Bloomberg View: Millionaire Taxes Aren't the Answer; Paul Ryan's Medicare Plan Gets Better

The Silliness of Soak-the-Rich Schemes ● The Ryan Plan, Version 3.0
Photograph by Mark Horn/Gallery Stock

On March 21 the U.K.’s coalition government produced its budget for the next year. Among proposals discussed had been a so-called mansion tax—an annual 1 percent levy on homes worth more than £2 million ($3.2 million). In Russia, President-elect Vladimir Putin has put forward a luxury tax to be levied on purchasers of high-end cars and real estate. In France, the Socialist Party’s presidential candidate, François Hollande, is proposing a 75 percent tax rate on earnings above €1 million ($1.3 million). Hollande’s plan may in turn have been inspired by the debate in the U.S., where President Barack Obama has proposed a surtax on Americans with incomes of more than $1 million. The plan is known as the Buffett Rule, after Warren Buffett, who argued for higher taxes on billionaires like himself.

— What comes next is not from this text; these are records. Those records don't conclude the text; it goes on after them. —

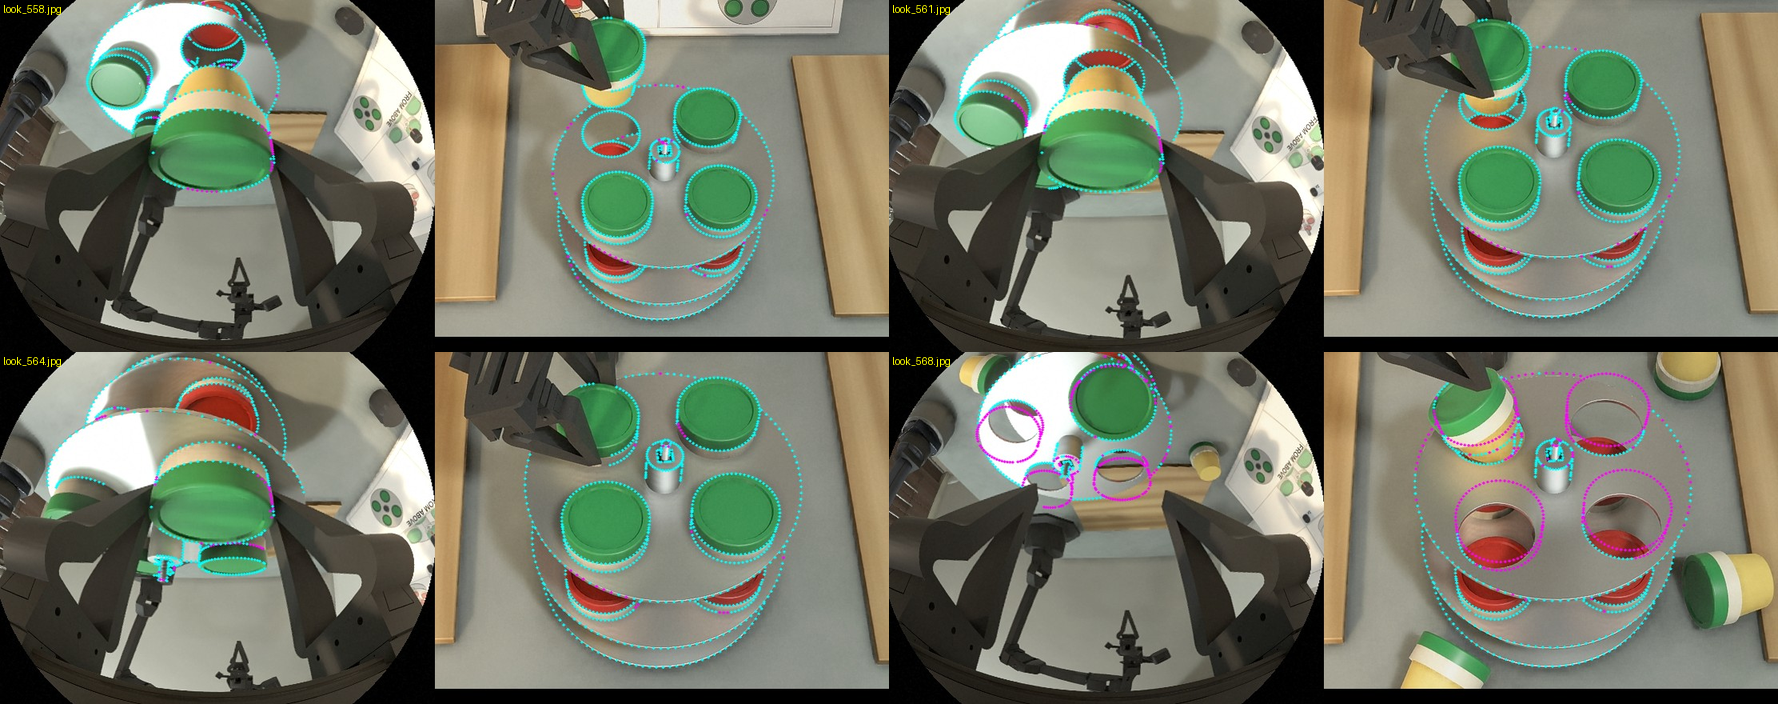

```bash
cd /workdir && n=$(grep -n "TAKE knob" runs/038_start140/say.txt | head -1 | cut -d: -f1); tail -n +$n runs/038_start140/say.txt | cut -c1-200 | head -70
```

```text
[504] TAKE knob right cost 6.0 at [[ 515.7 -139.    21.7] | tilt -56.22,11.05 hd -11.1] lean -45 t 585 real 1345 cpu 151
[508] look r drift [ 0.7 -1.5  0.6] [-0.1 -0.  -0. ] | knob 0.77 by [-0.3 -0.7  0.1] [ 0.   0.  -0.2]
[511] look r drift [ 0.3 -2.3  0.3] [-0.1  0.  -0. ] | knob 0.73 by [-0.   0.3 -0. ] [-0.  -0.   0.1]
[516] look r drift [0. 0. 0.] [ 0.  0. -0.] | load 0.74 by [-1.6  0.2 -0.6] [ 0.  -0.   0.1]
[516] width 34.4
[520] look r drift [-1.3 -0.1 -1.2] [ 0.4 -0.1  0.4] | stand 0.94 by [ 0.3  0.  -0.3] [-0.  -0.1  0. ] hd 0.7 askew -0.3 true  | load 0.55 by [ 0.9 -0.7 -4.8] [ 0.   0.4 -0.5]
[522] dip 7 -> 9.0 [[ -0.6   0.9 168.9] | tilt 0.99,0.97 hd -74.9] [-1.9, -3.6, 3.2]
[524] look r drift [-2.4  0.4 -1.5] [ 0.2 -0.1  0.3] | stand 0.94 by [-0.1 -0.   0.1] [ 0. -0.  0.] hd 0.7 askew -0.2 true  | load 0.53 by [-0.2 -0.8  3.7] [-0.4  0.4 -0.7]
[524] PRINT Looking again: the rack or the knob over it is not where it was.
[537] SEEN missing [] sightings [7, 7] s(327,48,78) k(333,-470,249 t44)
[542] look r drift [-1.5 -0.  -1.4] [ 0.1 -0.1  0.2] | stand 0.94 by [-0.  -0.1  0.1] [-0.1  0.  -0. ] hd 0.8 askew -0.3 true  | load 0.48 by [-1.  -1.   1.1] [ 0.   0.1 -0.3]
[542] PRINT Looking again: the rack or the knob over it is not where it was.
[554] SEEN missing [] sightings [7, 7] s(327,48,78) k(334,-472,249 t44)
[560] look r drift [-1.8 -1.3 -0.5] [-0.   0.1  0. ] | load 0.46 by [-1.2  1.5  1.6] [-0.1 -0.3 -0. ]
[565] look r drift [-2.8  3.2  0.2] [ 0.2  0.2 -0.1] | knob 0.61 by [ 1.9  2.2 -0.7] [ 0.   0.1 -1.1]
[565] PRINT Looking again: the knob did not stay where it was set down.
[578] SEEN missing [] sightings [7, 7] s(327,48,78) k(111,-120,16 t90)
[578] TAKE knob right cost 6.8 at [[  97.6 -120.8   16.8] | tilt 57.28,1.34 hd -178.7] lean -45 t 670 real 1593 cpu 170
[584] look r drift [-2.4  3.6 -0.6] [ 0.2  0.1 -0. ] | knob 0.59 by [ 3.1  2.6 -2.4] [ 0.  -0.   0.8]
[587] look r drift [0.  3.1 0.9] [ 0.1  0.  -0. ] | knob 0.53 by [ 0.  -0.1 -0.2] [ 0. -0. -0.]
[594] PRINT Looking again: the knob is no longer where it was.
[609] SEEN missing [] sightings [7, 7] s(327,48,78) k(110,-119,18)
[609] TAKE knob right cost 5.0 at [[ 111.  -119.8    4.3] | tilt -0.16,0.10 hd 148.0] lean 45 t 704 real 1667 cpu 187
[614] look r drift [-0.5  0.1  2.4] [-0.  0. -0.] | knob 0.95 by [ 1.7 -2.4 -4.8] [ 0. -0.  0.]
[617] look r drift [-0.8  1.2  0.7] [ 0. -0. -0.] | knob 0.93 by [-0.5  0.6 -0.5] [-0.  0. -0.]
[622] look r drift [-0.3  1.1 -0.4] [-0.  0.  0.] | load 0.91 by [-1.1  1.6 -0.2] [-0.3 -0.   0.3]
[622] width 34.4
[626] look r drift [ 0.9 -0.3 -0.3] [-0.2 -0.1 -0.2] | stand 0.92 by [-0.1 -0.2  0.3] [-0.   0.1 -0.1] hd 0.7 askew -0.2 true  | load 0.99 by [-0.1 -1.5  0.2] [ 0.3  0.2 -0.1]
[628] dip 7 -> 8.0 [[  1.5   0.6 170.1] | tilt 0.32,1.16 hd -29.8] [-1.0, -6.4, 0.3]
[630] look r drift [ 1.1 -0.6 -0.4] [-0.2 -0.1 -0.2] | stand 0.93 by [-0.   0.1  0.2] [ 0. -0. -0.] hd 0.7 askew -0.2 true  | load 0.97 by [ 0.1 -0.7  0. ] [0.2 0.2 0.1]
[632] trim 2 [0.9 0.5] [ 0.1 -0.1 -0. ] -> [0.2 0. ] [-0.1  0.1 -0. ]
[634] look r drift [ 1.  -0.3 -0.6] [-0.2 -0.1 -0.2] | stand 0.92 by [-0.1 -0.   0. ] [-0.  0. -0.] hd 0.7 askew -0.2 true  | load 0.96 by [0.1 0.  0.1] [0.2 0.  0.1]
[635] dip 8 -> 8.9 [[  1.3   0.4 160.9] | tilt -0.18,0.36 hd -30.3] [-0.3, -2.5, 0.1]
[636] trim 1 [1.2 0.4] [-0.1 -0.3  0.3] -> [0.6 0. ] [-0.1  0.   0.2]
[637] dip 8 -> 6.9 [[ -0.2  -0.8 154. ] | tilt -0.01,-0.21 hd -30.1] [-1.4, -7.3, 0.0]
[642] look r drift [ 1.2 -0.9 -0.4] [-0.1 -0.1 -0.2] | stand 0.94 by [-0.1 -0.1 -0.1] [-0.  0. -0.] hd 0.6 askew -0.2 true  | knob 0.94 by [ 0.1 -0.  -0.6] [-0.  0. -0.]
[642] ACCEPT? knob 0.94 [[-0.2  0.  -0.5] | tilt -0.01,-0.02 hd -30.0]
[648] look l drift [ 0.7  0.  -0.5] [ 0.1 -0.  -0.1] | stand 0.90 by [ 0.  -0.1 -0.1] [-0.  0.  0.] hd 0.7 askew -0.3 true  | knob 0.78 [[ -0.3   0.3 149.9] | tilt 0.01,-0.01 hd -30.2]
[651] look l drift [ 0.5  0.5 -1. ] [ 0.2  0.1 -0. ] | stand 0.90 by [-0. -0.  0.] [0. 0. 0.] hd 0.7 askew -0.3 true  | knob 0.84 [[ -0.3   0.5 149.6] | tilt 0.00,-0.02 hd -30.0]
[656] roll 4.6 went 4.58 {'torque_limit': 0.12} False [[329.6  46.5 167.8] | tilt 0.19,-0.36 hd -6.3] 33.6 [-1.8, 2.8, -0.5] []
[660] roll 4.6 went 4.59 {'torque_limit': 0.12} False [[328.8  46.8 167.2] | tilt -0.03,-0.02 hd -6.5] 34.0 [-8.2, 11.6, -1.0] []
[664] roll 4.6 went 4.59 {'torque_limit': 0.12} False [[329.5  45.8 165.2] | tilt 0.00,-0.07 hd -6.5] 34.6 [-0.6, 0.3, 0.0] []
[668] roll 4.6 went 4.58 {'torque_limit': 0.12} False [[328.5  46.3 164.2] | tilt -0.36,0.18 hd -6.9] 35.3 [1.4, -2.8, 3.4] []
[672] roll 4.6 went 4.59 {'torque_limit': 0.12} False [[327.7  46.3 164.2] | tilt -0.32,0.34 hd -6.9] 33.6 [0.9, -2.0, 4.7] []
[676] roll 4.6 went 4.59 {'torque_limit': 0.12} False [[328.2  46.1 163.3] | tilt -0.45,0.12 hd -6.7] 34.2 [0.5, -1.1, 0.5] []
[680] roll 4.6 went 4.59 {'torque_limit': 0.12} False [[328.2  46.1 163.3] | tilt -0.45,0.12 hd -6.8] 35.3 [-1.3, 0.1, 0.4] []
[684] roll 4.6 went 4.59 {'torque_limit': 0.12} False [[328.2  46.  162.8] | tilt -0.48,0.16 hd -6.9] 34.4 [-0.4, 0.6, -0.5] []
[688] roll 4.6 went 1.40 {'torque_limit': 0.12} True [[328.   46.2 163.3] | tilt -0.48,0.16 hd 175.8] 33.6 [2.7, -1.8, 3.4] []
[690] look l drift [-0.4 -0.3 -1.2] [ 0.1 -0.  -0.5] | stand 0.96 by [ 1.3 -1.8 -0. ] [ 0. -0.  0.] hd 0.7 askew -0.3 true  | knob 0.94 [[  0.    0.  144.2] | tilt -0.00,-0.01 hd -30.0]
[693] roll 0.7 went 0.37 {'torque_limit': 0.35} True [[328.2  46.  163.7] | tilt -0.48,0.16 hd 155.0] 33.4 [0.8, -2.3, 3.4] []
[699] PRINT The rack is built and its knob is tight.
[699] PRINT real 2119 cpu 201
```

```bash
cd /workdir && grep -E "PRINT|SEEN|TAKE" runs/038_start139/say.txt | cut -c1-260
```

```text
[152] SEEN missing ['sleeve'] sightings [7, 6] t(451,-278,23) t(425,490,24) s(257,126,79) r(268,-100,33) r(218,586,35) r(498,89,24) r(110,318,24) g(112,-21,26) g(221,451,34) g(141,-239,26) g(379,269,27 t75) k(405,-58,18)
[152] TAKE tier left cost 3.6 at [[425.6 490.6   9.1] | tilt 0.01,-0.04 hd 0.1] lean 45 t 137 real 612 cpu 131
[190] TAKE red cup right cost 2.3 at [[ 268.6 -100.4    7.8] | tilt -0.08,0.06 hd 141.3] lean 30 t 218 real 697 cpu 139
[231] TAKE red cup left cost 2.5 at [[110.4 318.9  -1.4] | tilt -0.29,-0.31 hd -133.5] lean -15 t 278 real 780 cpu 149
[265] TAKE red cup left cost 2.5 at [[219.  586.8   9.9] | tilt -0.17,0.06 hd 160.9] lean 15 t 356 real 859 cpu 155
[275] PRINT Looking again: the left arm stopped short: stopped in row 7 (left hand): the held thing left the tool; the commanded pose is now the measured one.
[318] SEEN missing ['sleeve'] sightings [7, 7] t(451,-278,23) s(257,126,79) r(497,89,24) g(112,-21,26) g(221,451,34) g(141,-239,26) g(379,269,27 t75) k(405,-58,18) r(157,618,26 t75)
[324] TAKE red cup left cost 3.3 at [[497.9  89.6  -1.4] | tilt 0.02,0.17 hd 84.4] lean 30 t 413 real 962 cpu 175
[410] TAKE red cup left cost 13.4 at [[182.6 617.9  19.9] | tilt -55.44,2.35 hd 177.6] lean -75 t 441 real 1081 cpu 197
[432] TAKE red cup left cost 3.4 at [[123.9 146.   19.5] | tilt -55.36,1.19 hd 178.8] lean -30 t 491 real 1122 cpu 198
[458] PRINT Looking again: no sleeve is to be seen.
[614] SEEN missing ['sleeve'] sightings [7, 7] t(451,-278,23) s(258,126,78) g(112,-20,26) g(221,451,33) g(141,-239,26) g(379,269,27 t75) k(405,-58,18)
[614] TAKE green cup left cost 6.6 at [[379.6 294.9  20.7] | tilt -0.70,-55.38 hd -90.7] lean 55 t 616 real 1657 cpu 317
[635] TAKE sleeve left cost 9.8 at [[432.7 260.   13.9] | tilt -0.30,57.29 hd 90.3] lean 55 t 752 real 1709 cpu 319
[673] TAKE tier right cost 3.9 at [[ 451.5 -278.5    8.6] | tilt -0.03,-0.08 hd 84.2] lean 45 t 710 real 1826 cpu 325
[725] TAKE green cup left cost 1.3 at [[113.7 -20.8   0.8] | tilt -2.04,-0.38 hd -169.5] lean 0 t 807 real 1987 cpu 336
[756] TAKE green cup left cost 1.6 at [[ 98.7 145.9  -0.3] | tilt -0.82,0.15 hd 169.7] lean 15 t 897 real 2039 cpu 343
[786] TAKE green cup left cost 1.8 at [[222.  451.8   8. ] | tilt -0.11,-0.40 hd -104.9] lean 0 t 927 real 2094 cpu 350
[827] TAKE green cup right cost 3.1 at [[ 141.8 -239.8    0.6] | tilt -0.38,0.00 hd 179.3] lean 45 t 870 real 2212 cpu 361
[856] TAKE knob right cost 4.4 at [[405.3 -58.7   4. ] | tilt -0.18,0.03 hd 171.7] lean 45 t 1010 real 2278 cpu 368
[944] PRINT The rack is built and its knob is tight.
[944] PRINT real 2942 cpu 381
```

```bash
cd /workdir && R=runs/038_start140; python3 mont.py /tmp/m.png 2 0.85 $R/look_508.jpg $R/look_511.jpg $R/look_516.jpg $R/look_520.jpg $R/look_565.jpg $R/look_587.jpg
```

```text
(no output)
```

Buffett should surely not pay a lower tax rate than his employees. But few of these proposals would make a dent in the budget deficits facing the countries involved. Buffett’s own effective tax rate is lowered by the large proportion of his income that comes from dividends and capital gains, which incur lower tax rates than regular earnings. It isn’t clear a surtax on the rich would change that.